Las actuales ciencias de la Tierra, encumbrando a la cada vez más prestigiosa teoría geobiológica de Gaia como forma de comprensión de problemas globales como el cambio climático, la sistémica organicista de las ciencias cognitivas y neurociencias, la economía de la globalización tan acosada por los efectos mariposa, la conectividad de las redes de comunicación de la sociedad del conocimiento, como comenté, la ciencias de la vida y la biología evolutiva que cada vez más trasciende el análisis del individuo para enfocarse en el colectivo de la población, la bio-informática y la genómica, los fenómenos de no-localidad a nivel cuántico, etc. Todas estás teorías plantean un salto de nivel epistémico respecto del enfoque reduccionista. Tanto es así que, hace poco, un científico cuyo nombre no recuerdo en este momento respondió a la pregunta que públicamente se le formuló, de ¿qué es, en realidad, el universo?, con estas palabras: “Un gran proceso de autoorganización”.

Estoy convencido de que las consecuencias filosóficas de la asimilación de la teoría de los sistemas complejos y los enfoques sistémicos en general serán cada vez más significativas. La principal, a mi entender, es la transformación en tendencia objetiva de lo que antes no era más que una intuición romántica y mística. Se trata de la ciencia posnormal a la que Silvio Funtowicz y Jerome Ravetz aluden.

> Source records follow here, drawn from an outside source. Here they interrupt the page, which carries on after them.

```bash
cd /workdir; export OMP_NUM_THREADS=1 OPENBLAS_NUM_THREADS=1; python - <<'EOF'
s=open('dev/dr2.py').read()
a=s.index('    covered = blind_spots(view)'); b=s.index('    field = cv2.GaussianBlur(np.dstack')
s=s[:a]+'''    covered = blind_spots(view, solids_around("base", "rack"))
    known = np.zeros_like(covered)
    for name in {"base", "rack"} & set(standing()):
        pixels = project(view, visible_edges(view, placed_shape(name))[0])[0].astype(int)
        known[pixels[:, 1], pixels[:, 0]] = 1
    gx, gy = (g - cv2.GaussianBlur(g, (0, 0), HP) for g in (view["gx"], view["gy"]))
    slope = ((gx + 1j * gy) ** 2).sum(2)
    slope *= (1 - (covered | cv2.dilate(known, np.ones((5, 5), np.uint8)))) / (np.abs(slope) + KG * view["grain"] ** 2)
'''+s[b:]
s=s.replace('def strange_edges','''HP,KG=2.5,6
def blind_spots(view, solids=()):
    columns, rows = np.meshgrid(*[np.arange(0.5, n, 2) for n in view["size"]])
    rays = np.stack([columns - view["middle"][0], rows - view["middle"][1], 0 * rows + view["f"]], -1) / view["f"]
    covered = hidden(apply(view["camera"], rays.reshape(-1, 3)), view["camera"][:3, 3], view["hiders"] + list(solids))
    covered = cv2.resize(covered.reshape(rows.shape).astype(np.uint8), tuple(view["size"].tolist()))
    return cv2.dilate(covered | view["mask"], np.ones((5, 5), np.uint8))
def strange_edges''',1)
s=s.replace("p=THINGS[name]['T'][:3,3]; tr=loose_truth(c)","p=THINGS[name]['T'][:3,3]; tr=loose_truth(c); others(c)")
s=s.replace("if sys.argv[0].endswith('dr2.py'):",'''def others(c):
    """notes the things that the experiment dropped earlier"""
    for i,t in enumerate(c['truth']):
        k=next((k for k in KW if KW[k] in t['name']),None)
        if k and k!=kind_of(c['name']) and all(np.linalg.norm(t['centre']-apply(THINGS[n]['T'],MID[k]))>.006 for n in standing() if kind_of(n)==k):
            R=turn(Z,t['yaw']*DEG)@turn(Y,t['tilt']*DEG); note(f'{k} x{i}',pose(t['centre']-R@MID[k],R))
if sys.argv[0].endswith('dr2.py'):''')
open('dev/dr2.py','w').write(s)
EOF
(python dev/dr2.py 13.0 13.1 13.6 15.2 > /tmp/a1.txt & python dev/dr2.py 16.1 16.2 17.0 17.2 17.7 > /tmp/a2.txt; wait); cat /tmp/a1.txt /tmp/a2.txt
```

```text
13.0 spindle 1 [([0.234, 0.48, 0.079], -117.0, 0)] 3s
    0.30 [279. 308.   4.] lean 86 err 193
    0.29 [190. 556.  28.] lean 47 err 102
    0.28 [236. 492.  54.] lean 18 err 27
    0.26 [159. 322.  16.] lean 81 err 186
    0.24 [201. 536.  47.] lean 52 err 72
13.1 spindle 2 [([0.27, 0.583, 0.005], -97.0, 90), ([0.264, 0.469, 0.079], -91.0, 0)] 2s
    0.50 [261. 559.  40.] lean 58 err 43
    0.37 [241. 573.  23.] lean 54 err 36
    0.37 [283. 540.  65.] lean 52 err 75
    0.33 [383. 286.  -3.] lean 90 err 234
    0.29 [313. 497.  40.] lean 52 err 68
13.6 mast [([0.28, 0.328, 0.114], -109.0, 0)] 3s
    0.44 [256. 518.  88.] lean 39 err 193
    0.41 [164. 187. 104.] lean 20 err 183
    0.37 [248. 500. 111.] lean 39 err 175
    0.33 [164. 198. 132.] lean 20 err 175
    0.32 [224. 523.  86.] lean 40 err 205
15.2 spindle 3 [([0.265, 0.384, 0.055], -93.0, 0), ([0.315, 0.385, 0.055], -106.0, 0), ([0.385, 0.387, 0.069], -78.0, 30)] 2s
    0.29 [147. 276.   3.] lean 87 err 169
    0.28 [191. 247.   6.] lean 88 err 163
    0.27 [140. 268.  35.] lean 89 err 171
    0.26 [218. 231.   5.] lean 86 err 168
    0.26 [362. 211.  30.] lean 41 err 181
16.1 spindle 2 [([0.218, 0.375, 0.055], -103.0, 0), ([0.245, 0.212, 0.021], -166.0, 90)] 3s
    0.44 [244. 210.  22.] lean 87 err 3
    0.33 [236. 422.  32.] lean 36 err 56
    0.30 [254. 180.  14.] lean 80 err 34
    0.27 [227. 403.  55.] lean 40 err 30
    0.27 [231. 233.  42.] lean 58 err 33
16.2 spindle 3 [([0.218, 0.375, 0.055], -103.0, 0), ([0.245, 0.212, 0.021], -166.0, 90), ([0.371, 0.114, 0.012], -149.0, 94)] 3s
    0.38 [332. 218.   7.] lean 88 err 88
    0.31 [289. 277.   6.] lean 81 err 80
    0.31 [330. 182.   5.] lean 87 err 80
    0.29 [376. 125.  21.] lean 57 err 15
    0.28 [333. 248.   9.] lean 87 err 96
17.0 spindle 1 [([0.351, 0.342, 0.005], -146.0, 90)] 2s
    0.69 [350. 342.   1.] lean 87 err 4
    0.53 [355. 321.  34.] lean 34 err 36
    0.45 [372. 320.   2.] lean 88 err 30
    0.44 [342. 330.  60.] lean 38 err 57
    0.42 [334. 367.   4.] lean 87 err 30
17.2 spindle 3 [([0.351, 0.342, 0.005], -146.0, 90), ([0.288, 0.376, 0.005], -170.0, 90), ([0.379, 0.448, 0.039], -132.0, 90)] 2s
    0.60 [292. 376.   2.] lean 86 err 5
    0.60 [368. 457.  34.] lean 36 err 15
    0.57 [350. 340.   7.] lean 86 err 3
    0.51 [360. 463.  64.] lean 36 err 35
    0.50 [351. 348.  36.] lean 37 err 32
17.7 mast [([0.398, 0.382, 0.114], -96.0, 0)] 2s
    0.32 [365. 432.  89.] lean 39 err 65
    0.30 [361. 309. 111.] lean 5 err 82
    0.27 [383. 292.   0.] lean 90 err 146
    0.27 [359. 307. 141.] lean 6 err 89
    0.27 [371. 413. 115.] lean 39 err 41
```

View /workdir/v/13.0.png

Con todo, el mecanicismo no debería desaparecer, sino que se resitúa como un punto de vista válido en ámbitos limitados y desde determinadas perspectivas, de la misma manera que la física newtoniana es una primer aproximación válida a los problemas de escala mesoscópica. Y lo mismo sucede con el reduccionismo, valioso, por lo demás, instrumentalmente.

A nadie podrá escapar la convergencia de formas de lo espiritual, y de éstas con el trasfondo de la búsqueda científica, que es susceptible de promover la toma en consideración de estos puntos de vista. Pienso que en nuestro mundo está, hoy por hoy, demasiado presente el principio de discordia y separación como para prescindir de algo capaz de crear conexiones y vínculos.